Characterization of proteoglycan production and processing by chondrocytes and BMSCs in tissue engineered constructs.

OBJECTIVE: The goal of this study was to characterize the proteoglycan (PG) production and processing by bone marrow stromal cells (BMSCs) within a tissue engineered construct.
METHODS: Bovine BMSCs and articular chondrocytes (ACs) were isolated from an immature calf, seeded into agarose gels, and cultured up to 32 days in the presence of TGF-beta1. The localization of various PGs was examined by immunofluorescence and histological staining. The role of proteolytic enzymes in construct development was further investigated by examining the effects of aggrecanase and MMP inhibitors on PG accumulation, aggrecan processing, and construct mechanics.

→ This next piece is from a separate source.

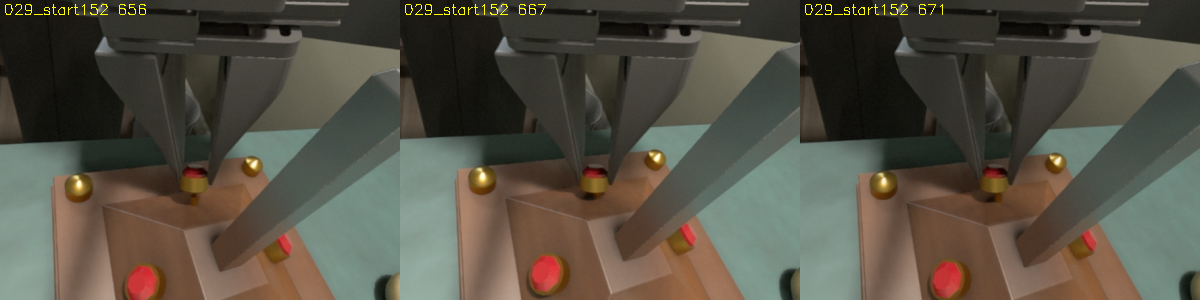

RESULTS: BMSCs developed a matrix rich in sulfated-glycosaminoglycans (sGAG) and full-length aggrecan, but had low levels of versican. The BMSC constructs had less collagen II and aggrecan compared to the AC constructs cultured under identical conditions. AC constructs also had high levels of pericellular collagen VI, while BMSCs had a pericellular matrix containing little collagen VI and greater levels of decorin, biglycan, and fibronectin. Treatment with the aggrecanase inhibitor did not affect sGAG accumulation or the dynamic moduli of the BMSC constructs. The MMP inhibitor slightly but significantly inhibited sGAG accumulation and lowered the dynamic moduli of BMSC constructs.
CONCLUSIONS: The results of this preliminary study indicate that long-term culture of BMSCs with TGF-beta1 promotes the development of an aggrecan-rich matrix characteristic of native articular cartilage; however, BMSCs accumulate significantly lower levels of sGAG and assemble distinct pericellular microenvironments compared to ACs. PG turnover does not appear to play a major role in the development of tissue engineered cartilage constructs by BMSCs.